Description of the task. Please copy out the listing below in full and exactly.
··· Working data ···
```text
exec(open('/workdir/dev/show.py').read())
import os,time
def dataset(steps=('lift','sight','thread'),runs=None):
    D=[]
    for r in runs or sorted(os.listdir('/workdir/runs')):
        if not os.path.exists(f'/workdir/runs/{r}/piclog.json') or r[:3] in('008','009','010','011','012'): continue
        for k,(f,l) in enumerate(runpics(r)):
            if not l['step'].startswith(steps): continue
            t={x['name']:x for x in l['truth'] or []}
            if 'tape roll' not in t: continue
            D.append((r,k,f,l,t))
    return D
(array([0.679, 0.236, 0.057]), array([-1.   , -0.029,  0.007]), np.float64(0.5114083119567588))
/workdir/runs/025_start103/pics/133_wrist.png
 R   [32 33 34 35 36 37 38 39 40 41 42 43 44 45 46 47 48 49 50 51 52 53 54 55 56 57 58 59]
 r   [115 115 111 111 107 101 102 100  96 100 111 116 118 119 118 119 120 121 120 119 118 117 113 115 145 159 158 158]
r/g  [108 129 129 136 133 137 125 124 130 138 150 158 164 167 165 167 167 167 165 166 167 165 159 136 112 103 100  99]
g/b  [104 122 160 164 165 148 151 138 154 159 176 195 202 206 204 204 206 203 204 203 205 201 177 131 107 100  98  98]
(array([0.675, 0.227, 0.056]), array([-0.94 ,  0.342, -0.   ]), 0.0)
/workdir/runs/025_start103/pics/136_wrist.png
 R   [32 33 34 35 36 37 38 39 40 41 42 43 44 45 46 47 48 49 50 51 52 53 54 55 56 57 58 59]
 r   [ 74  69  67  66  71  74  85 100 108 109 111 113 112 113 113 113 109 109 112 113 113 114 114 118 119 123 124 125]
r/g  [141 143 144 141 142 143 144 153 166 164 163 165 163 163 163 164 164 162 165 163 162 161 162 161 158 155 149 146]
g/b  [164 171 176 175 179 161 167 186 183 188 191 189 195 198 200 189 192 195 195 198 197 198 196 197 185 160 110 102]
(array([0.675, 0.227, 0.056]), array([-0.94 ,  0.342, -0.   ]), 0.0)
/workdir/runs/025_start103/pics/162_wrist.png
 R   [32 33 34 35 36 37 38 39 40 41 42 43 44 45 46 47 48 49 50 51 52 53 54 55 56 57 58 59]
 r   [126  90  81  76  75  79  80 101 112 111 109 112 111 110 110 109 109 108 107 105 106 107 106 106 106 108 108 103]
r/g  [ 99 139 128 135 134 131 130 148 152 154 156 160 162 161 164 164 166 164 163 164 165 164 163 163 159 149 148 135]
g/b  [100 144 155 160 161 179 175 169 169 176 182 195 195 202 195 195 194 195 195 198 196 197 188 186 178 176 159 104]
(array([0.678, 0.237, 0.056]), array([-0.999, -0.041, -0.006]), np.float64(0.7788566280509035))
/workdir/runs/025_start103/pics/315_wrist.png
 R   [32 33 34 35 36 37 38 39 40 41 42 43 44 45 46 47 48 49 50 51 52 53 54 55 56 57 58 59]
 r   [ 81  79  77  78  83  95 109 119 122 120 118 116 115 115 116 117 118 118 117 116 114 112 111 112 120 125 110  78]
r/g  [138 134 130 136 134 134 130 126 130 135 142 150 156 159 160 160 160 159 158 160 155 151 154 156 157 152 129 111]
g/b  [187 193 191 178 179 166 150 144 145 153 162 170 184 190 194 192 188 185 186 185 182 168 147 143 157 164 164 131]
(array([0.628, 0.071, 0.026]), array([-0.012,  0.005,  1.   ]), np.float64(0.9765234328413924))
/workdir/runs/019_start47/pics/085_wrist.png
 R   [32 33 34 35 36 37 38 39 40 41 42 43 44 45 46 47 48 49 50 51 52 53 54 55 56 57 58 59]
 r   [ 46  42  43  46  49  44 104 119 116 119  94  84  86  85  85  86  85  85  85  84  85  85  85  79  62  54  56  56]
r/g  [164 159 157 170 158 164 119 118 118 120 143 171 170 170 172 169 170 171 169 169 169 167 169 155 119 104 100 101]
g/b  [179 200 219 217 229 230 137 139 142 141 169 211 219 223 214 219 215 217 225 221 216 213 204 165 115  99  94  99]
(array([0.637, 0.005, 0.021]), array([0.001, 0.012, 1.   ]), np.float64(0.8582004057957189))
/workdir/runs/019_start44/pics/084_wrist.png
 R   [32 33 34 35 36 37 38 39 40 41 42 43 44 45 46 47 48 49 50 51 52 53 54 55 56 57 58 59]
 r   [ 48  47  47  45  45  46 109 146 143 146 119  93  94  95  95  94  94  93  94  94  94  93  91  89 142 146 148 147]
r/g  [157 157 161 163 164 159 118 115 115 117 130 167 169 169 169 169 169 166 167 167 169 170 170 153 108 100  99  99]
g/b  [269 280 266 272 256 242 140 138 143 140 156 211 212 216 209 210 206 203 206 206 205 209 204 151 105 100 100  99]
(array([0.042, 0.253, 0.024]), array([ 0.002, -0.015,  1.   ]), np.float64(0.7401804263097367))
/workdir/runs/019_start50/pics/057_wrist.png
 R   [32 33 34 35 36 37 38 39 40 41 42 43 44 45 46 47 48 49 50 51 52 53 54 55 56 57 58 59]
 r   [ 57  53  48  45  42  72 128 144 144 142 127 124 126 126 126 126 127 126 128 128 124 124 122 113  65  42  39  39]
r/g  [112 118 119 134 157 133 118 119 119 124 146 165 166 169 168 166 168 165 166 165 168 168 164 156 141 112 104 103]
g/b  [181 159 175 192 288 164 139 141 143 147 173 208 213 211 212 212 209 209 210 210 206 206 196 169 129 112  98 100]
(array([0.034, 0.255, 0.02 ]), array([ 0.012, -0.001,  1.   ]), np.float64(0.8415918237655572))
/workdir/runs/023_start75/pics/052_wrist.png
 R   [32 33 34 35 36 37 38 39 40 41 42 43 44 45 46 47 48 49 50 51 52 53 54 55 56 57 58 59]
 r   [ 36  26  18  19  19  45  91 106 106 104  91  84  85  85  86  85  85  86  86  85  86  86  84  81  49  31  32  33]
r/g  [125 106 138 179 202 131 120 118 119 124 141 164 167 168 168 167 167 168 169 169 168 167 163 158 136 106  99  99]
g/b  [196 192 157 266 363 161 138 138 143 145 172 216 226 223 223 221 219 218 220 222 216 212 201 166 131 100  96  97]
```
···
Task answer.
```text
exec(open('/workdir/dev/show.py').read())
import os,time
def dataset(steps=('lift','sight','thread'),runs=None):
    D=[]
    for r in runs or sorted(os.listdir('/workdir/runs')):
        if not os.path.exists(f'/workdir/runs/{r}/piclog.json') or r[:3] in('008','009','010','011','012'): continue
        for k,(f,l) in enumerate(runpics(r)):
            if not l['step'].startswith(steps): continue
            t={x['name']:x for x in l['truth'] or []}
            if 'tape roll' not in t: continue
            D.append((r,k,f,l,t))
    return D
(array([0.679, 0.236, 0.057]), array([-1.   , -0.029,  0.007]), np.float64(0.5114083119567588))
/workdir/runs/025_start103/pics/133_wrist.png
 R   [32 33 34 35 36 37 38 39 40 41 42 43 44 45 46 47 48 49 50 51 52 53 54 55 56 57 58 59]
 r   [115 115 111 111 107 101 102 100  96 100 111 116 118 119 118 119 120 121 120 119 118 117 113 115 145 159 158 158]
r/g  [108 129 129 136 133 137 125 124 130 138 150 158 164 167 165 167 167 167 165 166 167 165 159 136 112 103 100  99]
g/b  [104 122 160 164 165 148 151 138 154 159 176 195 202 206 204 204 206 203 204 203 205 201 177 131 107 100  98  98]
(array([0.675, 0.227, 0.056]), array([-0.94 ,  0.342, -0.   ]), 0.0)
/workdir/runs/025_start103/pics/136_wrist.png
 R   [32 33 34 35 36 37 38 39 40 41 42 43 44 45 46 47 48 49 50 51 52 53 54 55 56 57 58 59]
 r   [ 74  69  67  66  71  74  85 100 108 109 111 113 112 113 113 113 109 109 112 113 113 114 114 118 119 123 124 125]
r/g  [141 143 144 141 142 143 144 153 166 164 163 165 163 163 163 164 164 162 165 163 162 161 162 161 158 155 149 146]
g/b  [164 171 176 175 179 161 167 186 183 188 191 189 195 198 200 189 192 195 195 198 197 198 196 197 185 160 110 102]
(array([0.675, 0.227, 0.056]), array([-0.94 ,  0.342, -0.   ]), 0.0)
/workdir/runs/025_start103/pics/162_wrist.png
 R   [32 33 34 35 36 37 38 39 40 41 42 43 44 45 46 47 48 49 50 51 52 53 54 55 56 57 58 59]
 r   [126  90  81  76  75  79  80 101 112 111 109 112 111 110 110 109 109 108 107 105 106 107 106 106 106 108 108 103]
r/g  [ 99 139 128 135 134 131 130 148 152 154 156 160 162 161 164 164 166 164 163 164 165 164 163 163 159 149 148 135]
g/b  [100 144 155 160 161 179 175 169 169 176 182 195 195 202 195 195 194 195 195 198 196 197 188 186 178 176 159 104]
(array([0.678, 0.237, 0.056]), array([-0.999, -0.041, -0.006]), np.float64(0.7788566280509035))
/workdir/runs/025_start103/pics/315_wrist.png
 R   [32 33 34 35 36 37 38 39 40 41 42 43 44 45 46 47 48 49 50 51 52 53 54 55 56 57 58 59]
 r   [ 81  79  77  78  83  95 109 119 122 120 118 116 115 115 116 117 118 118 117 116 114 112 111 112 120 125 110  78]
r/g  [138 134 130 136 134 134 130 126 130 135 142 150 156 159 160 160 160 159 158 160 155 151 154 156 157 152 129 111]
g/b  [187 193 191 178 179 166 150 144 145 153 162 170 184 190 194 192 188 185 186 185 182 168 147 143 157 164 164 131]
(array([0.628, 0.071, 0.026]), array([-0.012,  0.005,  1.   ]), np.float64(0.9765234328413924))
/workdir/runs/019_start47/pics/085_wrist.png
 R   [32 33 34 35 36 37 38 39 40 41 42 43 44 45 46 47 48 49 50 51 52 53 54 55 56 57 58 59]
 r   [ 46  42  43  46  49  44 104 119 116 119  94  84  86  85  85  86  85  85  85  84  85  85  85  79  62  54  56  56]
r/g  [164 159 157 170 158 164 119 118 118 120 143 171 170 170 172 169 170 171 169 169 169 167 169 155 119 104 100 101]
g/b  [179 200 219 217 229 230 137 139 142 141 169 211 219 223 214 219 215 217 225 221 216 213 204 165 115  99  94  99]
(array([0.637, 0.005, 0.021]), array([0.001, 0.012, 1.   ]), np.float64(0.8582004057957189))
/workdir/runs/019_start44/pics/084_wrist.png
 R   [32 33 34 35 36 37 38 39 40 41 42 43 44 45 46 47 48 49 50 51 52 53 54 55 56 57 58 59]
 r   [ 48  47  47  45  45  46 109 146 143 146 119  93  94  95  95  94  94  93  94  94  94  93  91  89 142 146 148 147]
r/g  [157 157 161 163 164 159 118 115 115 117 130 167 169 169 169 169 169 166 167 167 169 170 170 153 108 100  99  99]
g/b  [269 280 266 272 256 242 140 138 143 140 156 211 212 216 209 210 206 203 206 206 205 209 204 151 105 100 100  99]
(array([0.042, 0.253, 0.024]), array([ 0.002, -0.015,  1.   ]), np.float64(0.7401804263097367))
/workdir/runs/019_start50/pics/057_wrist.png
 R   [32 33 34 35 36 37 38 39 40 41 42 43 44 45 46 47 48 49 50 51 52 53 54 55 56 57 58 59]
 r   [ 57  53  48  45  42  72 128 144 144 142 127 124 126 126 126 126 127 126 128 128 124 124 122 113  65  42  39  39]
r/g  [112 118 119 134 157 133 118 119 119 124 146 165 166 169 168 166 168 165 166 165 168 168 164 156 141 112 104 103]
g/b  [181 159 175 192 288 164 139 141 143 147 173 208 213 211 212 212 209 209 210 210 206 206 196 169 129 112  98 100]
(array([0.034, 0.255, 0.02 ]), array([ 0.012, -0.001,  1.   ]), np.float64(0.8415918237655572))
/workdir/runs/023_start75/pics/052_wrist.png
 R   [32 33 34 35 36 37 38 39 40 41 42 43 44 45 46 47 48 49 50 51 52 53 54 55 56 57 58 59]
 r   [ 36  26  18  19  19  45  91 106 106 104  91  84  85  85  86  85  85  86  86  85  86  86  84  81  49  31  32  33]
r/g  [125 106 138 179 202 131 120 118 119 124 141 164 167 168 168 167 167 168 169 169 168 167 163 158 136 106  99  99]
g/b  [196 192 157 266 363 161 138 138 143 145 172 216 226 223 223 221 219 218 220 222 216 212 201 166 131 100  96  97]
```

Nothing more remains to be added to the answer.